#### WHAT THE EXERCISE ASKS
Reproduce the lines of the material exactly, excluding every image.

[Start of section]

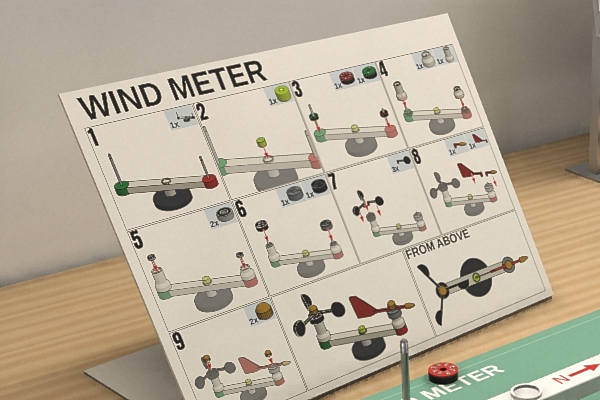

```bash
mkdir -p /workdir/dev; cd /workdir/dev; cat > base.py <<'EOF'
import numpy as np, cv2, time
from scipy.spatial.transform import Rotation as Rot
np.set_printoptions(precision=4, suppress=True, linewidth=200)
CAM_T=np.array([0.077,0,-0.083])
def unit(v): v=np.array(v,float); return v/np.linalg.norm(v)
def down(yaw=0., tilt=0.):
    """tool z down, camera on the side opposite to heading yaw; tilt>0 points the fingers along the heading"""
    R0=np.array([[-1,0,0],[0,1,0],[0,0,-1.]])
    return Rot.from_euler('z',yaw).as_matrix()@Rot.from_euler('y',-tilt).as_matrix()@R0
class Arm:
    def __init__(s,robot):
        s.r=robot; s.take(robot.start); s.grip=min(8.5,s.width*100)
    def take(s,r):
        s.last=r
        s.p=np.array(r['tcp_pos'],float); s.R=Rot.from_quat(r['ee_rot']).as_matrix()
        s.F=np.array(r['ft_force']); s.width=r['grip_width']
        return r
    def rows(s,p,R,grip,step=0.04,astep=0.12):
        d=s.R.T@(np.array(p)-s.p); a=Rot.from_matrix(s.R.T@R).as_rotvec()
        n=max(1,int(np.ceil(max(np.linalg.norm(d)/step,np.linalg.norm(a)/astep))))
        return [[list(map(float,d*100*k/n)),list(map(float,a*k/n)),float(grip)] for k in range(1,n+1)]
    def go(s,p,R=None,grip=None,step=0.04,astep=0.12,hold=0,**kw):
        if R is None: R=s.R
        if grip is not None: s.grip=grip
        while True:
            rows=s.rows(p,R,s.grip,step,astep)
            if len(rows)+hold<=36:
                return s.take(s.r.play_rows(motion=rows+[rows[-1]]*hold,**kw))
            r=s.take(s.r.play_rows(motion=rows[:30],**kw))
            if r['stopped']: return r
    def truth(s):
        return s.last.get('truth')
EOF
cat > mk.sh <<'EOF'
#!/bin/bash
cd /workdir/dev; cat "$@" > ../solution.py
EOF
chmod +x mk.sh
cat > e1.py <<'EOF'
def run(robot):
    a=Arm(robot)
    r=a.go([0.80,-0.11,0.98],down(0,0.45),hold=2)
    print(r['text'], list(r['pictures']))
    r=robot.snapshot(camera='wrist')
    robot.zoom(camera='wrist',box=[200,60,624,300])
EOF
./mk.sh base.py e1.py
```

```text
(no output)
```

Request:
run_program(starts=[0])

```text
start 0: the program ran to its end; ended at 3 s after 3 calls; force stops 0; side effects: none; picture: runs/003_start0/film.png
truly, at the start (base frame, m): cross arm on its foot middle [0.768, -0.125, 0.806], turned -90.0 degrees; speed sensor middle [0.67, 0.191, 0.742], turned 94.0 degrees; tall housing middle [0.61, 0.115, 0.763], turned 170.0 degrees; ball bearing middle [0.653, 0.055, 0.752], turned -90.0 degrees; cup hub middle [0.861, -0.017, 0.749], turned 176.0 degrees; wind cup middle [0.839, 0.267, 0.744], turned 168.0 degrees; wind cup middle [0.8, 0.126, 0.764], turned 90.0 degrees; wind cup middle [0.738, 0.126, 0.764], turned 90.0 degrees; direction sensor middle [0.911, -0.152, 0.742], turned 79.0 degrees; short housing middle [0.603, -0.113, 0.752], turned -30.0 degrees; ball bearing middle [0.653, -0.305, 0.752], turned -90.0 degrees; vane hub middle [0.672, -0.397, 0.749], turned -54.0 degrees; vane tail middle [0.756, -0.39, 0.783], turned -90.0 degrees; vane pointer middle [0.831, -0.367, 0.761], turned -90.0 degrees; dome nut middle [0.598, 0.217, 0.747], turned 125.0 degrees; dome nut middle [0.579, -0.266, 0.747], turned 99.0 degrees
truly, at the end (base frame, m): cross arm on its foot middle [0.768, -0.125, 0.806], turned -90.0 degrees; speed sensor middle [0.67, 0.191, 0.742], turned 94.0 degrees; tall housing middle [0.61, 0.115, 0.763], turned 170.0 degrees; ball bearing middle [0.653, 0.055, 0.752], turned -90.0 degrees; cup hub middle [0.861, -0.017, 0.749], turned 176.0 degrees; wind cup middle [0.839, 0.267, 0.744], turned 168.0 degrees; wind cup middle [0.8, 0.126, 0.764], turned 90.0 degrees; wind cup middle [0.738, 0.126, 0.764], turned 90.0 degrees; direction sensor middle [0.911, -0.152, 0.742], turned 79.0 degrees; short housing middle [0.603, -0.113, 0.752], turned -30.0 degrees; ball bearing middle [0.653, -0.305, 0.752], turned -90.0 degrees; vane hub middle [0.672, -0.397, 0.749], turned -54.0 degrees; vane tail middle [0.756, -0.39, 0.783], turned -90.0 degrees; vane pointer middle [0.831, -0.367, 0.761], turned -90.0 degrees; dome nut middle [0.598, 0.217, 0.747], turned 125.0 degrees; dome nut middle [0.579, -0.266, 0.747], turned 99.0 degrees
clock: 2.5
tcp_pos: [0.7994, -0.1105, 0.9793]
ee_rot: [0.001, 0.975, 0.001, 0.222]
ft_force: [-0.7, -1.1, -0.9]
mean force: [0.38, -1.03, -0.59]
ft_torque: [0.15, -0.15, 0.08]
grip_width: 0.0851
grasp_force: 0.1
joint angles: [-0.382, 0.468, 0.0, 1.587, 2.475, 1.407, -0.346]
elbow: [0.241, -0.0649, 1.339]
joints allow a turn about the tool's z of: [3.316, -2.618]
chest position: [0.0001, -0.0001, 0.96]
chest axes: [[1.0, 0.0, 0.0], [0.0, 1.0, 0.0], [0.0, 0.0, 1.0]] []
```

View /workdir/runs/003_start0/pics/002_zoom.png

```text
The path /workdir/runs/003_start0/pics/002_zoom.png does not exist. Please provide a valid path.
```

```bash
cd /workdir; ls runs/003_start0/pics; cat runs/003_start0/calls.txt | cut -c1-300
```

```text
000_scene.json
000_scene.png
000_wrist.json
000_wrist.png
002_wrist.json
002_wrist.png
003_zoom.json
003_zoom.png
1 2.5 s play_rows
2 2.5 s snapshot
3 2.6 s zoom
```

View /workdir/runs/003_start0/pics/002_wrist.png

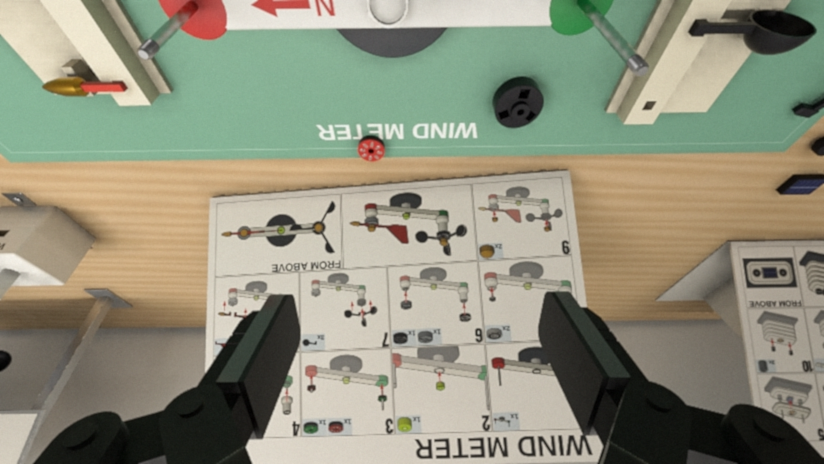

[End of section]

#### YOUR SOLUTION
```bash
mkdir -p /workdir/dev; cd /workdir/dev; cat > base.py <<'EOF'
import numpy as np, cv2, time
from scipy.spatial.transform import Rotation as Rot
np.set_printoptions(precision=4, suppress=True, linewidth=200)
CAM_T=np.array([0.077,0,-0.083])
def unit(v): v=np.array(v,float); return v/np.linalg.norm(v)
def down(yaw=0., tilt=0.):
    """tool z down, camera on the side opposite to heading yaw; tilt>0 points the fingers along the heading"""
    R0=np.array([[-1,0,0],[0,1,0],[0,0,-1.]])
    return Rot.from_euler('z',yaw).as_matrix()@Rot.from_euler('y',-tilt).as_matrix()@R0
class Arm:
    def __init__(s,robot):
        s.r=robot; s.take(robot.start); s.grip=min(8.5,s.width*100)
    def take(s,r):
        s.last=r
        s.p=np.array(r['tcp_pos'],float); s.R=Rot.from_quat(r['ee_rot']).as_matrix()
        s.F=np.array(r['ft_force']); s.width=r['grip_width']
        return r
    def rows(s,p,R,grip,step=0.04,astep=0.12):
        d=s.R.T@(np.array(p)-s.p); a=Rot.from_matrix(s.R.T@R).as_rotvec()
        n=max(1,int(np.ceil(max(np.linalg.norm(d)/step,np.linalg.norm(a)/astep))))
        return [[list(map(float,d*100*k/n)),list(map(float,a*k/n)),float(grip)] for k in range(1,n+1)]
    def go(s,p,R=None,grip=None,step=0.04,astep=0.12,hold=0,**kw):
        if R is None: R=s.R
        if grip is not None: s.grip=grip
        while True:
            rows=s.rows(p,R,s.grip,step,astep)
            if len(rows)+hold<=36:
                return s.take(s.r.play_rows(motion=rows+[rows[-1]]*hold,**kw))
            r=s.take(s.r.play_rows(motion=rows[:30],**kw))
            if r['stopped']: return r
    def truth(s):
        return s.last.get('truth')
EOF
cat > mk.sh <<'EOF'
#!/bin/bash
cd /workdir/dev; cat "$@" > ../solution.py
EOF
chmod +x mk.sh
cat > e1.py <<'EOF'
def run(robot):
    a=Arm(robot)
    r=a.go([0.80,-0.11,0.98],down(0,0.45),hold=2)
    print(r['text'], list(r['pictures']))
    r=robot.snapshot(camera='wrist')
    robot.zoom(camera='wrist',box=[200,60,624,300])
EOF
./mk.sh base.py e1.py
```

```text
(no output)
```

Request:
run_program(starts=[0])

```text
start 0: the program ran to its end; ended at 3 s after 3 calls; force stops 0; side effects: none; picture: runs/003_start0/film.png
truly, at the start (base frame, m): cross arm on its foot middle [0.768, -0.125, 0.806], turned -90.0 degrees; speed sensor middle [0.67, 0.191, 0.742], turned 94.0 degrees; tall housing middle [0.61, 0.115, 0.763], turned 170.0 degrees; ball bearing middle [0.653, 0.055, 0.752], turned -90.0 degrees; cup hub middle [0.861, -0.017, 0.749], turned 176.0 degrees; wind cup middle [0.839, 0.267, 0.744], turned 168.0 degrees; wind cup middle [0.8, 0.126, 0.764], turned 90.0 degrees; wind cup middle [0.738, 0.126, 0.764], turned 90.0 degrees; direction sensor middle [0.911, -0.152, 0.742], turned 79.0 degrees; short housing middle [0.603, -0.113, 0.752], turned -30.0 degrees; ball bearing middle [0.653, -0.305, 0.752], turned -90.0 degrees; vane hub middle [0.672, -0.397, 0.749], turned -54.0 degrees; vane tail middle [0.756, -0.39, 0.783], turned -90.0 degrees; vane pointer middle [0.831, -0.367, 0.761], turned -90.0 degrees; dome nut middle [0.598, 0.217, 0.747], turned 125.0 degrees; dome nut middle [0.579, -0.266, 0.747], turned 99.0 degrees
truly, at the end (base frame, m): cross arm on its foot middle [0.768, -0.125, 0.806], turned -90.0 degrees; speed sensor middle [0.67, 0.191, 0.742], turned 94.0 degrees; tall housing middle [0.61, 0.115, 0.763], turned 170.0 degrees; ball bearing middle [0.653, 0.055, 0.752], turned -90.0 degrees; cup hub middle [0.861, -0.017, 0.749], turned 176.0 degrees; wind cup middle [0.839, 0.267, 0.744], turned 168.0 degrees; wind cup middle [0.8, 0.126, 0.764], turned 90.0 degrees; wind cup middle [0.738, 0.126, 0.764], turned 90.0 degrees; direction sensor middle [0.911, -0.152, 0.742], turned 79.0 degrees; short housing middle [0.603, -0.113, 0.752], turned -30.0 degrees; ball bearing middle [0.653, -0.305, 0.752], turned -90.0 degrees; vane hub middle [0.672, -0.397, 0.749], turned -54.0 degrees; vane tail middle [0.756, -0.39, 0.783], turned -90.0 degrees; vane pointer middle [0.831, -0.367, 0.761], turned -90.0 degrees; dome nut middle [0.598, 0.217, 0.747], turned 125.0 degrees; dome nut middle [0.579, -0.266, 0.747], turned 99.0 degrees
clock: 2.5
tcp_pos: [0.7994, -0.1105, 0.9793]
ee_rot: [0.001, 0.975, 0.001, 0.222]
ft_force: [-0.7, -1.1, -0.9]
mean force: [0.38, -1.03, -0.59]
ft_torque: [0.15, -0.15, 0.08]
grip_width: 0.0851
grasp_force: 0.1
joint angles: [-0.382, 0.468, 0.0, 1.587, 2.475, 1.407, -0.346]
elbow: [0.241, -0.0649, 1.339]
joints allow a turn about the tool's z of: [3.316, -2.618]
chest position: [0.0001, -0.0001, 0.96]
chest axes: [[1.0, 0.0, 0.0], [0.0, 1.0, 0.0], [0.0, 0.0, 1.0]] []
```

View /workdir/runs/003_start0/pics/002_zoom.png

```text
The path /workdir/runs/003_start0/pics/002_zoom.png does not exist. Please provide a valid path.
```

```bash
cd /workdir; ls runs/003_start0/pics; cat runs/003_start0/calls.txt | cut -c1-300
```

```text
000_scene.json
000_scene.png
000_wrist.json
000_wrist.png
002_wrist.json
002_wrist.png
003_zoom.json
003_zoom.png
1 2.5 s play_rows
2 2.5 s snapshot
3 2.6 s zoom
```

View /workdir/runs/003_start0/pics/002_wrist.png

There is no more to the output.